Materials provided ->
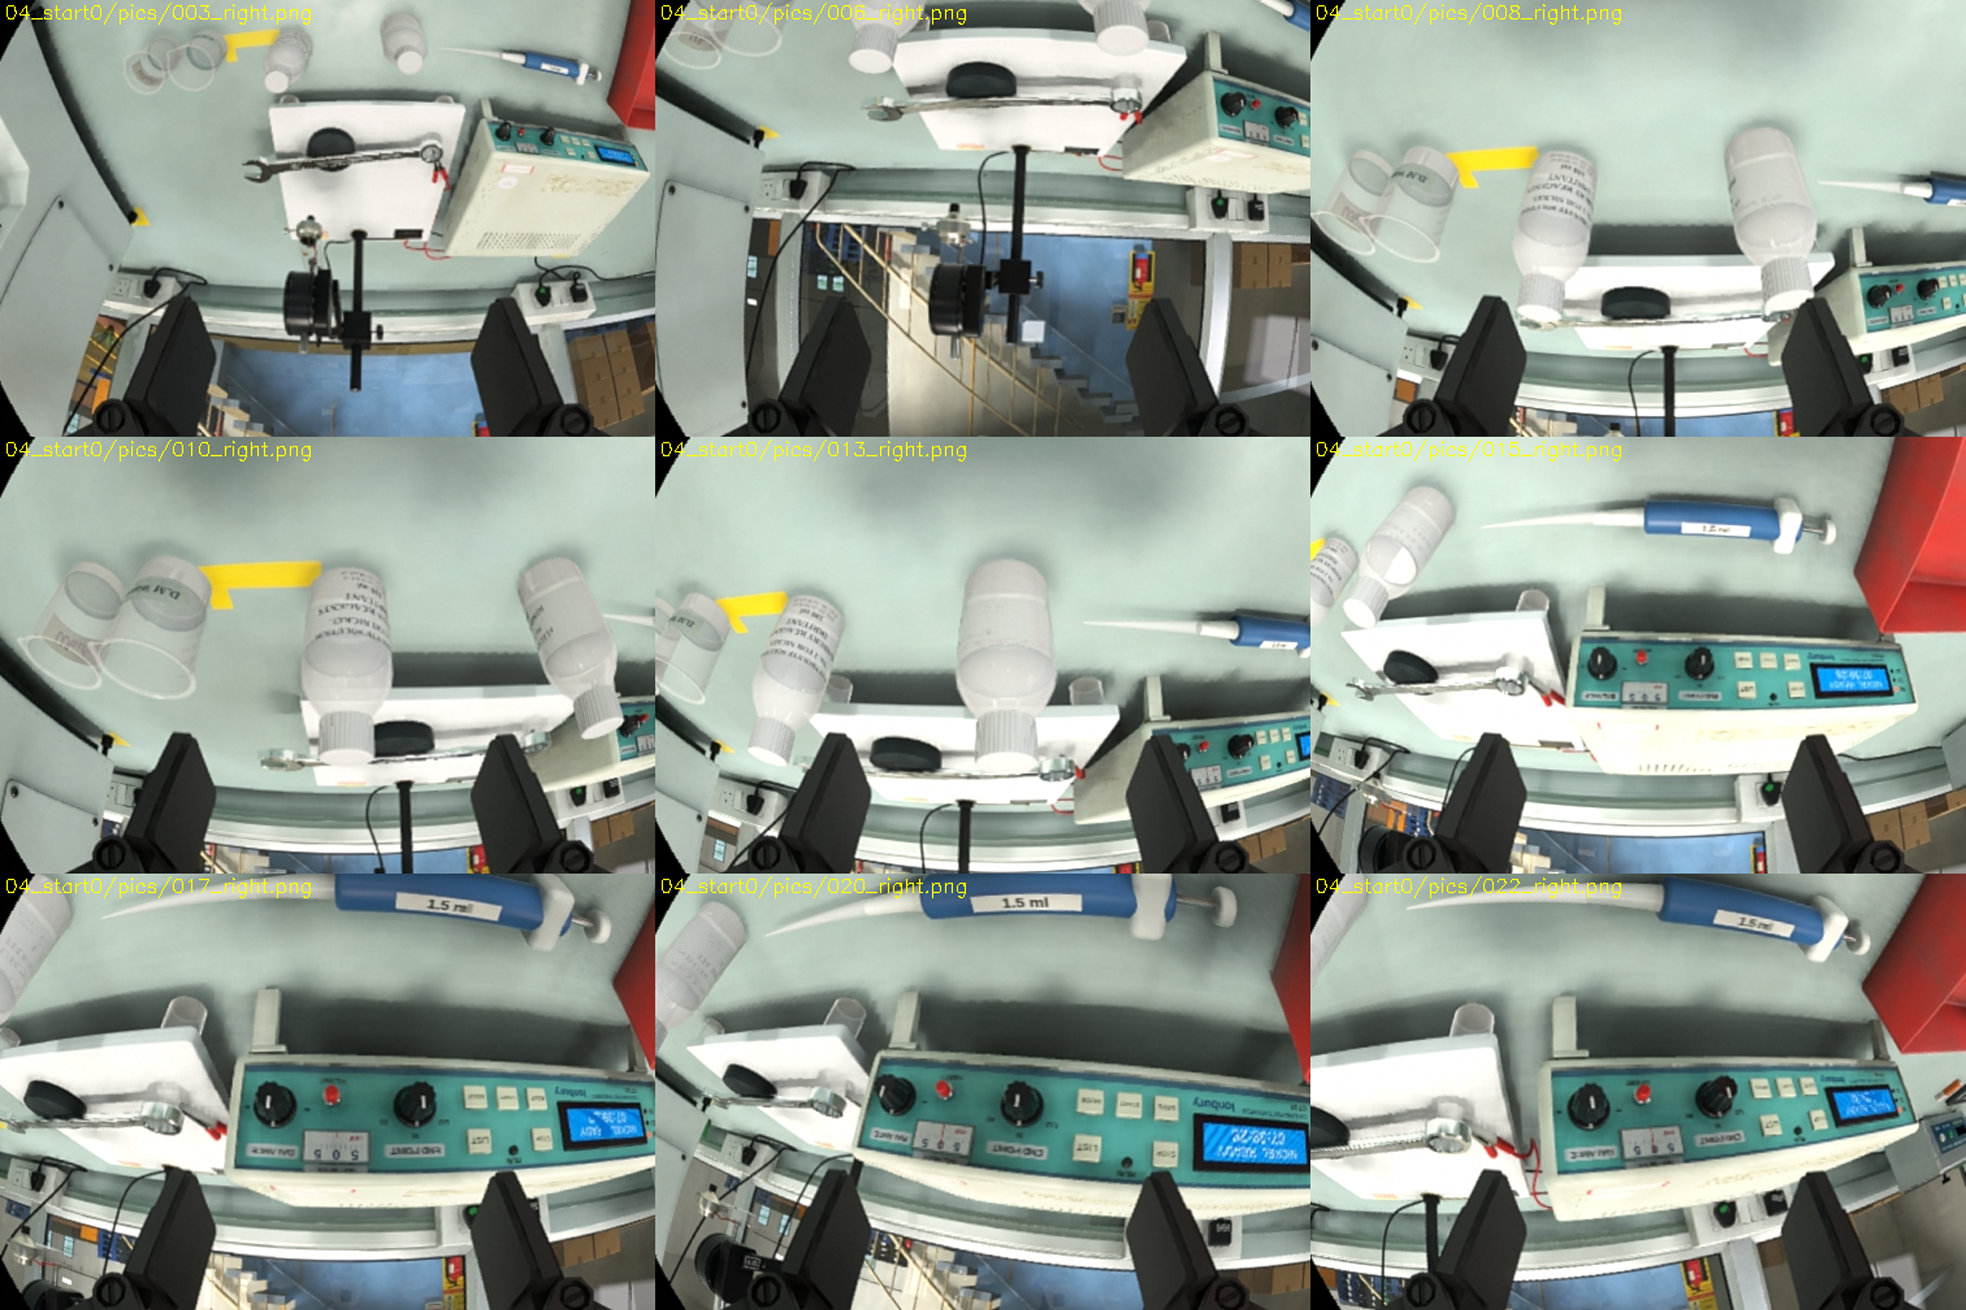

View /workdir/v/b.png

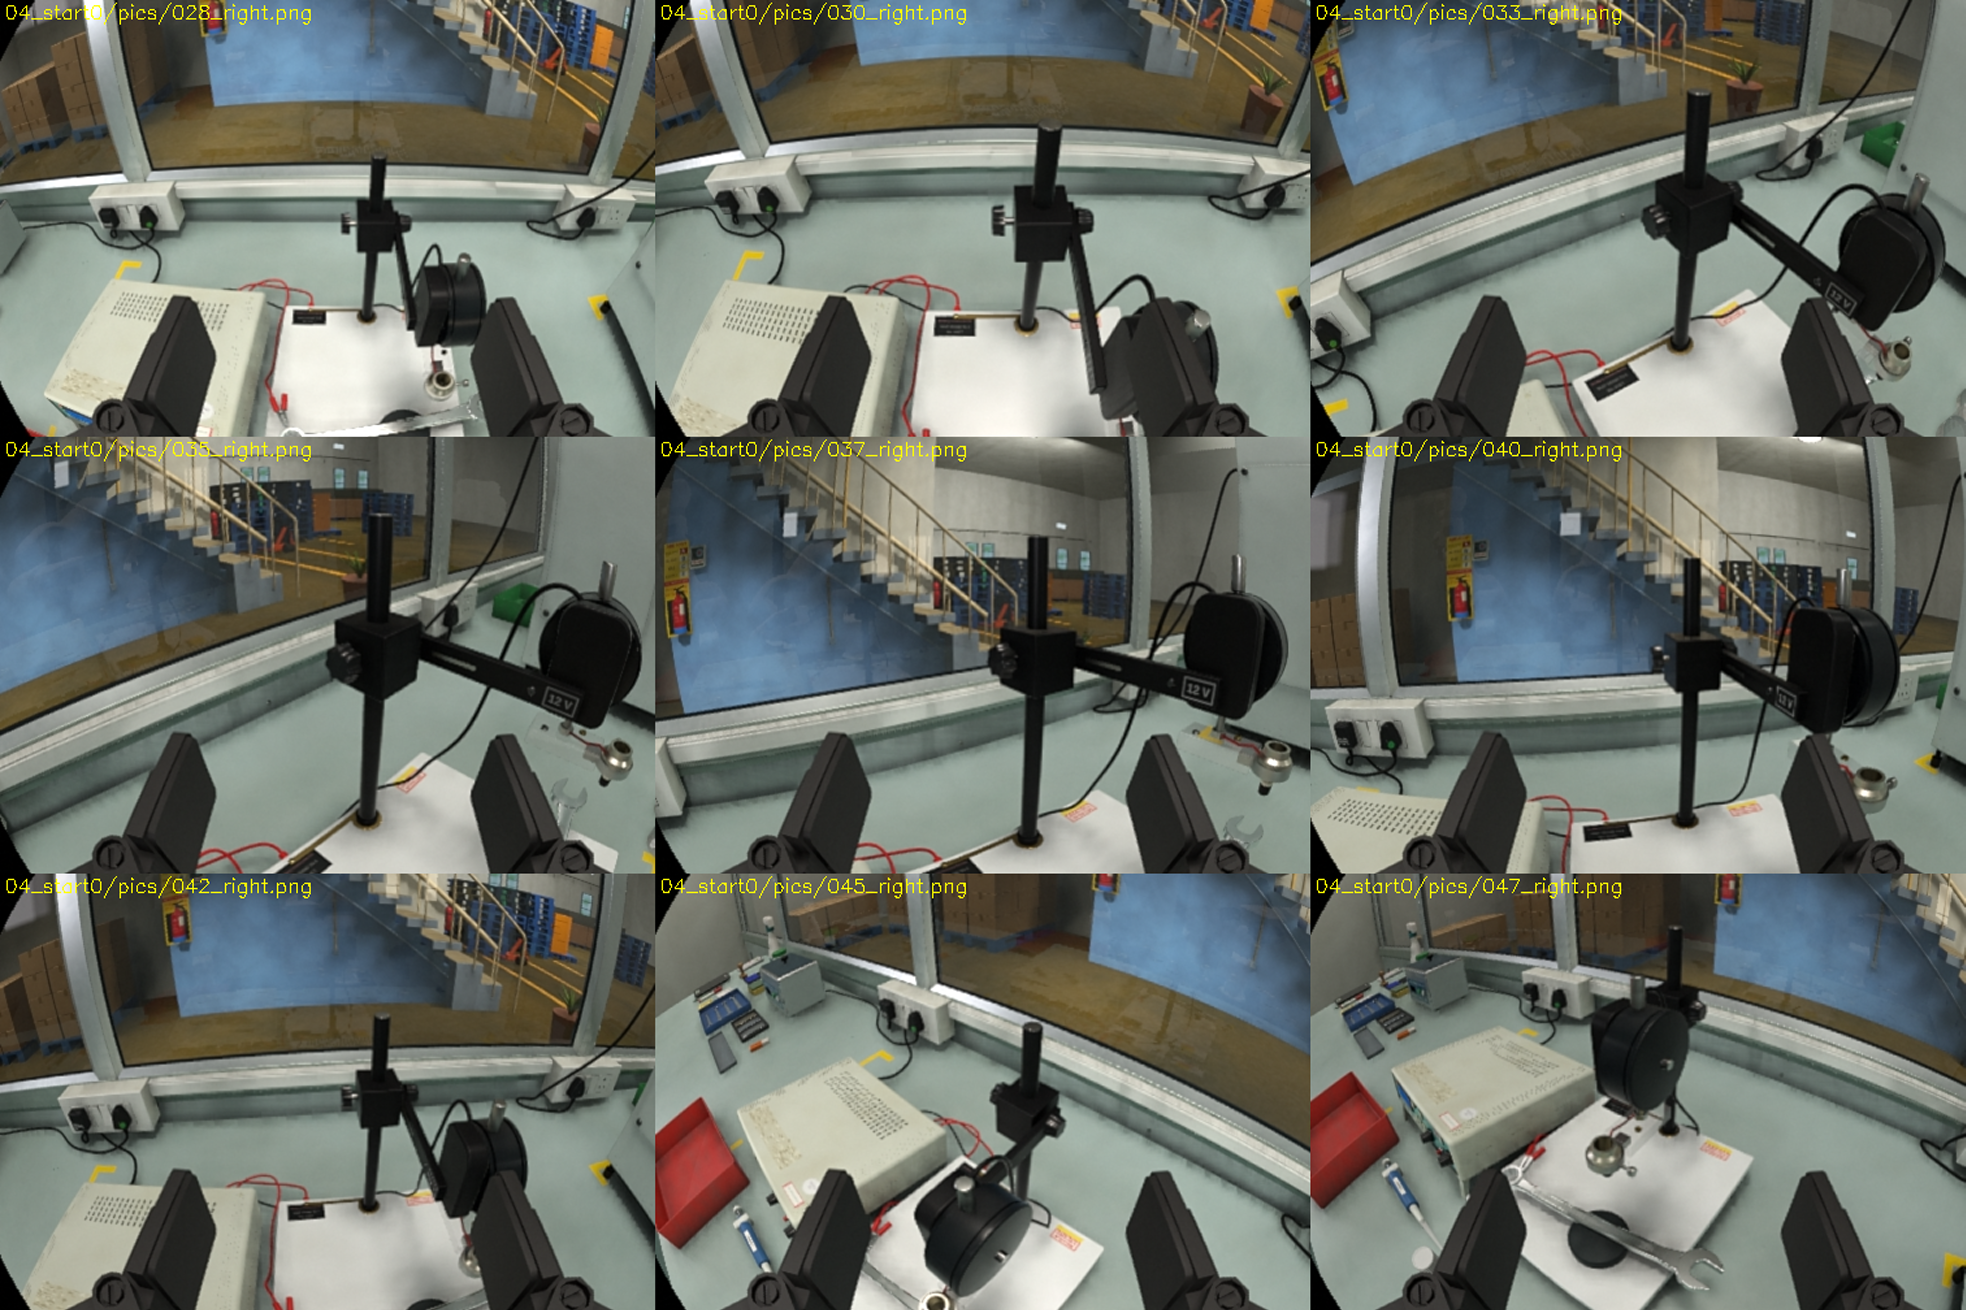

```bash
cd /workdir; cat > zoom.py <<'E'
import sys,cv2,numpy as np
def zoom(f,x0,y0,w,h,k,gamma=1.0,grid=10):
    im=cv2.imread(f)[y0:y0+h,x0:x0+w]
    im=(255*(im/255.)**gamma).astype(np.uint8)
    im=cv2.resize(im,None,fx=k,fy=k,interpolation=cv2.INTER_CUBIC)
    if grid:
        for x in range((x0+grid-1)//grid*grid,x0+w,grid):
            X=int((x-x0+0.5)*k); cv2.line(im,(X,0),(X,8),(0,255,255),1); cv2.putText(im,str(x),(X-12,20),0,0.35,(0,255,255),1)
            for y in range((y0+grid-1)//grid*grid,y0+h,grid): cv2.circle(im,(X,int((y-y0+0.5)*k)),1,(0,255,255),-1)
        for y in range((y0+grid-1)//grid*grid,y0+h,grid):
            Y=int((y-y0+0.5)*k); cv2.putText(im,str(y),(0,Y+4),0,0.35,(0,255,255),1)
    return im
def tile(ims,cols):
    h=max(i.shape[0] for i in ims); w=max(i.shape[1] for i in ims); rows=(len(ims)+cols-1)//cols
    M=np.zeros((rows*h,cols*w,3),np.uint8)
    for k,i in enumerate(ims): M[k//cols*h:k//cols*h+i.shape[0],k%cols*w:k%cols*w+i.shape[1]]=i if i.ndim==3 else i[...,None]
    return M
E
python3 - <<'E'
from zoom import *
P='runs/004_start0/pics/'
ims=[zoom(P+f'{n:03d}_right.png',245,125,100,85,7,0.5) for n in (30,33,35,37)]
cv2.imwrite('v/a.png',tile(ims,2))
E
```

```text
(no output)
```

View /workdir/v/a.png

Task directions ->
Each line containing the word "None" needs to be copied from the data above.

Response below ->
    im=cv2.resize(im,None,fx=k,fy=k,interpolation=cv2.INTER_CUBIC)
    for k,i in enumerate(ims): M[k//cols*h:k//cols*h+i.shape[0],k%cols*w:k%cols*w+i.shape[1]]=i if i.ndim==3 else i[...,None]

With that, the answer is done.